Como resultado, tanto em tempos bons como maus, as mulheres são mais propensas a cair na pobreza, os seus cuidados de saúde são sacrificados, e a sua educação e oportunidades são limitadas.

E em países que enfrentam conflitos – como vemos da Etiópia ao Afeganistão e na Ucrânia – as mulheres e raparigas são as mais vulneráveis, mas também as vozes mais fortes a apelar pela paz.

Ao olharmos para o futuro, uma recuperação sustentável e igualitária para todos só é possível se for uma recuperação feminista – que coloque o progresso de meninas e mulheres no centro.

Precisamos de progresso económico por meio de investimentos selectivos na educação, emprego, treinamento e trabalho decente para as mulheres. As mulheres devem ser as primeiras na fila dos 400 milhões de empregos que teremos de criar até 2030.

Precisamos de progresso social por meio de investimentos em sistemas de protecção social e na economia do cuidado. Esses investimentos geram enormes dividendos, criando empregos verdes e sustentáveis, ao mesmo tempo que apoiam membros das nossas sociedades que precisam de assistência, incluindo crianças, idosos e doentes.

Precisamos de progresso financeiro, para reformar um sistema financeiro global moralmente falido, para que todos os países possam investir numa recuperação económica centrada na mulher.
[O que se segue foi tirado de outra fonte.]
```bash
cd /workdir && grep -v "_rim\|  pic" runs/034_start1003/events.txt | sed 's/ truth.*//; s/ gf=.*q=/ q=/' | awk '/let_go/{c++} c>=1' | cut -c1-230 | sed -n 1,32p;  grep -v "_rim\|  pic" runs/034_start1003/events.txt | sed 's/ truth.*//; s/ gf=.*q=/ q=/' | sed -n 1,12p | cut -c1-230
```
Isso inclui alívio da dívida e sistemas tributários mais justos que canalizem parte da imensa riqueza mundial para aqueles que mais precisam.

Precisamos de acções climáticas urgentes e transformadoras para reverter o aumento imprudente das emissões e as desigualdades de género que deixaram mulheres e meninas desproporcionalmente vulneráveis. Os países desenvolvidos devem cumprir com urgência seus compromissos de financiamento e apoio técnico para uma transição justa dos combustíveis fósseis. As economias estáveis ​​e bem-sucedidas do futuro serão verdes, inclusivas de género e sustentáveis.

Precisamos de mais mulheres na liderança dos governos e das empresas, incluindo ministras das finanças e directoras gerais, desenvolvendo e implementando políticas verdes e socialmente progressistas que beneficiem toda a população.

Sabemos, por exemplo, que ter mais mulheres nos parlamentos está conectado a compromissos climáticos mais fortes e níveis mais altos de investimento em saúde e educação.

Precisamos de progresso político por meio de medidas direccionadas que garantam liderança e representação igualitárias das mulheres a todos os níveis de tomada de decisão política, através de quotas de género ousadas.

A desigualdade de género é essencialmente uma questão de poder. Desenraizar séculos de patriarcado exige que o poder seja igualmente partilhado em todas as instituições, a todos os níveis.

Nas Nações Unidas, alcançamos – pela primeira vez na história da organização – a paridade de género na equipa de administração e direcção sénior na sede e em todo o mundo. Isso melhorou drasticamente a nossa capacidade de reflectir e representar melhor as comunidades que servimos.

A cada passo do caminho podemos inspirar-nos nas mulheres e meninas que impulsionam o progresso em todas as esferas e em todos os cantos do nosso globo.

Jovens activistas do clima estão a liderar esforços globais para pressionar os governos a cumprirem os seus compromissos.

Activistas dos direitos das mulheres estão bravamente a exigir igualdade e justiça, e a construir sociedades mais pacíficas como membros de missões de paz, mediadoras e trabalhadoras humanitárias em algumas das zonas de conflito do mundo e em outros contextos.

Nas sociedades onde os movimentos pelos direitos das mulheres são dinâmicos, as democracias são mais fortes.

Quando o mundo investe na expansão de oportunidades para mulheres e meninas, toda a humanidade ganha.

Por uma questão de justiça, igualdade, moralidade e bom senso, precisamos avançar os ponteiros do relógio dos direitos das mulheres.

Precisamos de uma recuperação feminista sustentável centrada – e impulsionada por – mulheres e meninas.